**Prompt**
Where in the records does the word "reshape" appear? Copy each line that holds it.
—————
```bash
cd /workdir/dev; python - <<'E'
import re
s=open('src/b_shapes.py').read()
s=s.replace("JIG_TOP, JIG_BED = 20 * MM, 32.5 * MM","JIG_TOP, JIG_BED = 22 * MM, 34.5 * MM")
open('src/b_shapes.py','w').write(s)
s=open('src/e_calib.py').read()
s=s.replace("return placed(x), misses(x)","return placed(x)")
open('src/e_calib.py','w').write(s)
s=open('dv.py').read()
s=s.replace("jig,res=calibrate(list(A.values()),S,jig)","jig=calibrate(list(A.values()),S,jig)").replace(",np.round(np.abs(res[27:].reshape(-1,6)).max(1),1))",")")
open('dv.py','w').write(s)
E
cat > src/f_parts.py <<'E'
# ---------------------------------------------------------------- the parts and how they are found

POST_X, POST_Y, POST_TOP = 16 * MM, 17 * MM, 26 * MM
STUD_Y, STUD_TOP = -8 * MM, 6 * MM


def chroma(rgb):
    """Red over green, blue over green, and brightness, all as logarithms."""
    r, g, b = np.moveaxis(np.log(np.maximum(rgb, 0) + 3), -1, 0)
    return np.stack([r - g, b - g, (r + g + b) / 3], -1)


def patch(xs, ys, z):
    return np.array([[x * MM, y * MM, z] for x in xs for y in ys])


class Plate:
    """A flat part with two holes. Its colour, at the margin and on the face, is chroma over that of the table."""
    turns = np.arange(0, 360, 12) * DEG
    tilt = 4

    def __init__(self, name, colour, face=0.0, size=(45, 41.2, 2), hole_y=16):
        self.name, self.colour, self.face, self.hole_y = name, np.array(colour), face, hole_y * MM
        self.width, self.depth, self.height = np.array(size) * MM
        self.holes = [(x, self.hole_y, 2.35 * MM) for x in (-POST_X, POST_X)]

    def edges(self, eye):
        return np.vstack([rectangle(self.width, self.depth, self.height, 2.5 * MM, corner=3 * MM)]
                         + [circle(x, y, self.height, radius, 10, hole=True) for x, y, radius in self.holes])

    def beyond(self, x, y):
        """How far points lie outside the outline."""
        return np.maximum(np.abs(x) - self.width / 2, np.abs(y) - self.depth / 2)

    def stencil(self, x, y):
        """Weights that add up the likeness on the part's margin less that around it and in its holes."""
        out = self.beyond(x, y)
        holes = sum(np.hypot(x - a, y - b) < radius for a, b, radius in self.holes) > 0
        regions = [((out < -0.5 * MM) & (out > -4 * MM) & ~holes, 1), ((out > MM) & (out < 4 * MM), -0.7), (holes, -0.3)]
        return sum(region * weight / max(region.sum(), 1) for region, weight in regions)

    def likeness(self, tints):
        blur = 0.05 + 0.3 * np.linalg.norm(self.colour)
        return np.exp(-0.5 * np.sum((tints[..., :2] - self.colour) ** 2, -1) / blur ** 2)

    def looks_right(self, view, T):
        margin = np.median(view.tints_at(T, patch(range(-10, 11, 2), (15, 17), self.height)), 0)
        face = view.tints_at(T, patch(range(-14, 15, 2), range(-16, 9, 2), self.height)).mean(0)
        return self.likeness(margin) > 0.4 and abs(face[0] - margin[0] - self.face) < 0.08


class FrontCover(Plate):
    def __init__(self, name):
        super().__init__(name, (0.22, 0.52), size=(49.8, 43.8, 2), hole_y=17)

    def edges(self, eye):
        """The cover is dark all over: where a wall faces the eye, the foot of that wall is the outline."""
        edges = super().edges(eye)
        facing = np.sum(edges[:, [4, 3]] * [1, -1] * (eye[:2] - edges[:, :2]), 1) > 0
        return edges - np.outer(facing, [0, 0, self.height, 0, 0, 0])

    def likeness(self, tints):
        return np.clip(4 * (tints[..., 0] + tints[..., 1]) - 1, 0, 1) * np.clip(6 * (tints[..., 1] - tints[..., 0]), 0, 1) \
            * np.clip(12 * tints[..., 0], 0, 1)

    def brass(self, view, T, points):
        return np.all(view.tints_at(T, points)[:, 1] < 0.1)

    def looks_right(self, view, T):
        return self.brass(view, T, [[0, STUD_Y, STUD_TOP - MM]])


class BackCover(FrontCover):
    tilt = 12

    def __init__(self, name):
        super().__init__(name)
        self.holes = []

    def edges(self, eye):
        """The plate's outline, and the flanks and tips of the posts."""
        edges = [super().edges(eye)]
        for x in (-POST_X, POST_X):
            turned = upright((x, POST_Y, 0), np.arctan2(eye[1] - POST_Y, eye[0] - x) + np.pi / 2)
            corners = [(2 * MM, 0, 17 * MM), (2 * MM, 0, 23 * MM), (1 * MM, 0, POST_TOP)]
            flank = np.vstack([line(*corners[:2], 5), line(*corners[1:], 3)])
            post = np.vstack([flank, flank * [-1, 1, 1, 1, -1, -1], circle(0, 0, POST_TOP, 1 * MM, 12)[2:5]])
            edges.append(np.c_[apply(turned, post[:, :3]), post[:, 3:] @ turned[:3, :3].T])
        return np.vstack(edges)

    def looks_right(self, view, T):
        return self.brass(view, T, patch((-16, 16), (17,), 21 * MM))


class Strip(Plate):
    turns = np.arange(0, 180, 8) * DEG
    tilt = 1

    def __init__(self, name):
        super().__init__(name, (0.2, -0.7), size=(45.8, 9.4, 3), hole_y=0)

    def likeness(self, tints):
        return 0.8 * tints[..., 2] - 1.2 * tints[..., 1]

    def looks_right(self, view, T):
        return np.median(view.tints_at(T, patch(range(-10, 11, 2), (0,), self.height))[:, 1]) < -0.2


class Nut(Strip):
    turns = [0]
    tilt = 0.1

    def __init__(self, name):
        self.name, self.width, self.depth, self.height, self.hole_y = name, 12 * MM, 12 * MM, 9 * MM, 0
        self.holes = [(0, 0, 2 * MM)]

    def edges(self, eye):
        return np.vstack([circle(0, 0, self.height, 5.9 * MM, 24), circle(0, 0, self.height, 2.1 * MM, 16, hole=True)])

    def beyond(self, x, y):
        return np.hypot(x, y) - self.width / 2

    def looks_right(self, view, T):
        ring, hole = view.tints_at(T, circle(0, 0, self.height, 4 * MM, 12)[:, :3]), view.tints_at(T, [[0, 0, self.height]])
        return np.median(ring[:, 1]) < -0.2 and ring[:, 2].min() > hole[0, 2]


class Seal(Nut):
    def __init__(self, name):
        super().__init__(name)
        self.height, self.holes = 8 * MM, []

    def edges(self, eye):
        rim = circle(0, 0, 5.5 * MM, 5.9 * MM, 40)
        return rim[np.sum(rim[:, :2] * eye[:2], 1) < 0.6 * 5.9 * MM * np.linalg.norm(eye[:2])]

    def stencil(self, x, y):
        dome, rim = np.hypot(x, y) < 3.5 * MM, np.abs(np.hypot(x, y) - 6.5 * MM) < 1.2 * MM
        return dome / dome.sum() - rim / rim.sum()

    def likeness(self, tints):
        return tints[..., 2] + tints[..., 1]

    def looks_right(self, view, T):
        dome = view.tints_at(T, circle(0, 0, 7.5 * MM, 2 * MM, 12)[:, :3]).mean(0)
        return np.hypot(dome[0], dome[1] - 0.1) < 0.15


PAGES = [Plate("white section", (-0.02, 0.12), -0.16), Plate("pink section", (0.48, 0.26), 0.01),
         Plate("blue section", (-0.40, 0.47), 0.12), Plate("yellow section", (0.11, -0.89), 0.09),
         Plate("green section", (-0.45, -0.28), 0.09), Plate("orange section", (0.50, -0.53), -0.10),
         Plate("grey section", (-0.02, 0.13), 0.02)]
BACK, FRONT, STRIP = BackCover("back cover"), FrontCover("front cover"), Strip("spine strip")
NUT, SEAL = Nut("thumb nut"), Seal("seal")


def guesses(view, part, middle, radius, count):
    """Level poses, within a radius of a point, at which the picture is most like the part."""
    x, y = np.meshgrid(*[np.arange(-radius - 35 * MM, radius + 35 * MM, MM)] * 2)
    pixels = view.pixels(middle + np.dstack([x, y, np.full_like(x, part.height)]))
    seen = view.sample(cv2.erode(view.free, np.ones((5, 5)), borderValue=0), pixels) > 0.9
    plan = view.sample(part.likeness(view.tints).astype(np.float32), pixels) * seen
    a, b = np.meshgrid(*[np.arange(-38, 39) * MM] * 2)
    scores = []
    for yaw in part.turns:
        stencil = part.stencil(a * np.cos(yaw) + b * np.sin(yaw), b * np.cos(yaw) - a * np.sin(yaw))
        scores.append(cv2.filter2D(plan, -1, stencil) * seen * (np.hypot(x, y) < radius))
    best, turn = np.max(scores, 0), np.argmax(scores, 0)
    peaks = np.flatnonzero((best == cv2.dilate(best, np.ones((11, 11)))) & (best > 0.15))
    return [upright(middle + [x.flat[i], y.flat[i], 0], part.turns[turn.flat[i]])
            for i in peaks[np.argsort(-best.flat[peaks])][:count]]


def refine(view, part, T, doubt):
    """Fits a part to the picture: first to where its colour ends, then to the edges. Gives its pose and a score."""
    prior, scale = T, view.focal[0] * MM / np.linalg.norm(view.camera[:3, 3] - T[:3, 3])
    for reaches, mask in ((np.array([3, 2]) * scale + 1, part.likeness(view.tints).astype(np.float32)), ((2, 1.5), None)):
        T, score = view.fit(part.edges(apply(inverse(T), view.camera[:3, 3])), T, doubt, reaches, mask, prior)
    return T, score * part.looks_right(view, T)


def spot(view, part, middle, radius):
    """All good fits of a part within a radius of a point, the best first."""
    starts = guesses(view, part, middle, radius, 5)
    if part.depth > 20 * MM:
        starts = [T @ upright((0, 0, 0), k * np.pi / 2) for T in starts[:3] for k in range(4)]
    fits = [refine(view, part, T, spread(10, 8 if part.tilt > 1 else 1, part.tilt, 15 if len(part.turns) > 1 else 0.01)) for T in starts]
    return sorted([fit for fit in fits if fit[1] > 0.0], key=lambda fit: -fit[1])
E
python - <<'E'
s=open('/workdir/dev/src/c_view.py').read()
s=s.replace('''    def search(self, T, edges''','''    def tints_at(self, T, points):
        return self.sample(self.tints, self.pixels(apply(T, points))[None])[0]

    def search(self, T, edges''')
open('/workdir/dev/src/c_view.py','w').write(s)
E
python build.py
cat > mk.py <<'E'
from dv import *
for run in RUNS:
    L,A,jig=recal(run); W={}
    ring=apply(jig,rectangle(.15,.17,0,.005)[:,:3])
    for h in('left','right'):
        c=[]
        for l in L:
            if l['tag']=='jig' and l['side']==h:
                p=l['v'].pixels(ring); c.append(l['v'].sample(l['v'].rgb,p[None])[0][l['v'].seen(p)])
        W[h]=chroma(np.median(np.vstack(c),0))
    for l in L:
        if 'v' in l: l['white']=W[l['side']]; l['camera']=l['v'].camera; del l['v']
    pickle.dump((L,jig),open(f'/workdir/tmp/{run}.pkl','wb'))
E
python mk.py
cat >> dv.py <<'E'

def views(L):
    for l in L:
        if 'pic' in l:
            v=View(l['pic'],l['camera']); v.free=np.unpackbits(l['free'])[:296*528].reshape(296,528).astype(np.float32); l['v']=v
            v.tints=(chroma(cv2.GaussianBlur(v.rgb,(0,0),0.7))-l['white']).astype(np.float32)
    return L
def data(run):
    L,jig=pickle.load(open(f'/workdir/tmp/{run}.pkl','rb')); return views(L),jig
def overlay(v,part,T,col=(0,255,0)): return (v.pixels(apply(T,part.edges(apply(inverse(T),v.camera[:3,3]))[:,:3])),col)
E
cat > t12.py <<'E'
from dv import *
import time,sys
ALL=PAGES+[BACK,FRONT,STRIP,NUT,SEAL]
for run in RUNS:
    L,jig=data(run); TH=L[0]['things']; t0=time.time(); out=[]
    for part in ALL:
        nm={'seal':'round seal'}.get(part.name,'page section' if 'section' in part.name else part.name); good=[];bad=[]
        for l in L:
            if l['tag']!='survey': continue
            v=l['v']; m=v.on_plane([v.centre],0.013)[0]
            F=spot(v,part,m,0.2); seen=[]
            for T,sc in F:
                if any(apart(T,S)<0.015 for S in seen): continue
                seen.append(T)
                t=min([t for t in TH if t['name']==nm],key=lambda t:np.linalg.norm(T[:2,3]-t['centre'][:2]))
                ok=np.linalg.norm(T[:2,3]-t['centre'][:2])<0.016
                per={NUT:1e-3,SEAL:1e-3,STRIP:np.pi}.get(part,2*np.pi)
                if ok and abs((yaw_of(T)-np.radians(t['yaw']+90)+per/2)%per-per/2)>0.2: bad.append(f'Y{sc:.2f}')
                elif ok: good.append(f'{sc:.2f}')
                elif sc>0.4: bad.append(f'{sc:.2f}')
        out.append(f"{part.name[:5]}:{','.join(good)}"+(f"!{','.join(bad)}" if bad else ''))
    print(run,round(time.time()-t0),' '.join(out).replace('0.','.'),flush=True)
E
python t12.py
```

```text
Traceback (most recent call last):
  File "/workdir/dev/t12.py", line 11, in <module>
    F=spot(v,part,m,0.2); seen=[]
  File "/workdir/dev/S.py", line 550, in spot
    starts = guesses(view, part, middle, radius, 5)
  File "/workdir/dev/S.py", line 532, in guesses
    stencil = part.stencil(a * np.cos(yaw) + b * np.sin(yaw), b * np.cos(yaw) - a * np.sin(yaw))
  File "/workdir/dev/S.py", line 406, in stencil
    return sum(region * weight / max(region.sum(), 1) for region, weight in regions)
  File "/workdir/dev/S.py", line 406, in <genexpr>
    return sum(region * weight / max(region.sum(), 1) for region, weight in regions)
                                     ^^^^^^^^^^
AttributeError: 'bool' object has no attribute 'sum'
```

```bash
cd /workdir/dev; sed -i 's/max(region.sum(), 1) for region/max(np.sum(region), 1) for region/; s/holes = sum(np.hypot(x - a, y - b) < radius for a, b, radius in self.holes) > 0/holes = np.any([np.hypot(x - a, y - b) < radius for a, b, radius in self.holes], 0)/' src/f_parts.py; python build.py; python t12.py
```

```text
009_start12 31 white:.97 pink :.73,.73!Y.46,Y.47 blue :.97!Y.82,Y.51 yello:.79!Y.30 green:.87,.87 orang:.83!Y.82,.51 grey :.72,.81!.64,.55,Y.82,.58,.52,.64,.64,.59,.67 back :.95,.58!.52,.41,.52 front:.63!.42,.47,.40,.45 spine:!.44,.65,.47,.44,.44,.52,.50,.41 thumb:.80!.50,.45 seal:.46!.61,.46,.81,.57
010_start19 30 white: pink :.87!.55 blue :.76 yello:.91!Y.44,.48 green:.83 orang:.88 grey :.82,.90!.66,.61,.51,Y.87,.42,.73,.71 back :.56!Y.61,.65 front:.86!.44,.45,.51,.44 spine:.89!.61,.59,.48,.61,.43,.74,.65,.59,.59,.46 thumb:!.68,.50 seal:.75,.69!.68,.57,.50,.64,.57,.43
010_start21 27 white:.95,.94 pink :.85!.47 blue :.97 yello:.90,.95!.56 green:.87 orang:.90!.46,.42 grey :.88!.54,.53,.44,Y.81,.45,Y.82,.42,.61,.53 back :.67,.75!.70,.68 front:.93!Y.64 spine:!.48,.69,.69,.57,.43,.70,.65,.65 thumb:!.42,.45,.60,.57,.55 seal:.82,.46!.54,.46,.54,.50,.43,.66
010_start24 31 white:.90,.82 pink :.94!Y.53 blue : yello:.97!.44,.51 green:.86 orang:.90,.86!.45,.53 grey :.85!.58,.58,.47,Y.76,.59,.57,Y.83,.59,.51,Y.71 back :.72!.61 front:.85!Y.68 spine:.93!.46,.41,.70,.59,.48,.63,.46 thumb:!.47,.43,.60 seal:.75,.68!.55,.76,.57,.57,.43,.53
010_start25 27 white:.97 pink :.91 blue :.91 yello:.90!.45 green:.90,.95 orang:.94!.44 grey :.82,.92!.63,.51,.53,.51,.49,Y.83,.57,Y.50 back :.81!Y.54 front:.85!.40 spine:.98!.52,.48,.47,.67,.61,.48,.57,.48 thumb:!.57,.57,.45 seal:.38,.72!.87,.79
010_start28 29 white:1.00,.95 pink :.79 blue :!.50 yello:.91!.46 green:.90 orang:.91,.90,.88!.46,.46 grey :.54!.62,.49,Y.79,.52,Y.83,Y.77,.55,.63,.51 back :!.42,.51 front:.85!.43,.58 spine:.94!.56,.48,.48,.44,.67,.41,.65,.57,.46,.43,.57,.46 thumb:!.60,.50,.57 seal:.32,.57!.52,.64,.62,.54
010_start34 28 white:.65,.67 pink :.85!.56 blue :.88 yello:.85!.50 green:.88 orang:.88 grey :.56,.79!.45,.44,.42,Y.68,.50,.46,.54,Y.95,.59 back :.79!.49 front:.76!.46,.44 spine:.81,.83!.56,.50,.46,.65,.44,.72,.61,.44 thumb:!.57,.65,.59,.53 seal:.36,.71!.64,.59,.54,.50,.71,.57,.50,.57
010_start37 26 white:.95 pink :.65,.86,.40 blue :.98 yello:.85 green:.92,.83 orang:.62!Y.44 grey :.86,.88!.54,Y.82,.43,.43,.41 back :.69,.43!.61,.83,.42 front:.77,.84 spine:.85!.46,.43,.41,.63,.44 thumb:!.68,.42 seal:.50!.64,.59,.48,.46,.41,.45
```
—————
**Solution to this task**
s=s.replace("jig,res=calibrate(list(A.values()),S,jig)","jig=calibrate(list(A.values()),S,jig)").replace(",np.round(np.abs(res[27:].reshape(-1,6)).max(1),1))",")")
            v=View(l['pic'],l['camera']); v.free=np.unpackbits(l['free'])[:296*528].reshape(296,528).astype(np.float32); l['v']=v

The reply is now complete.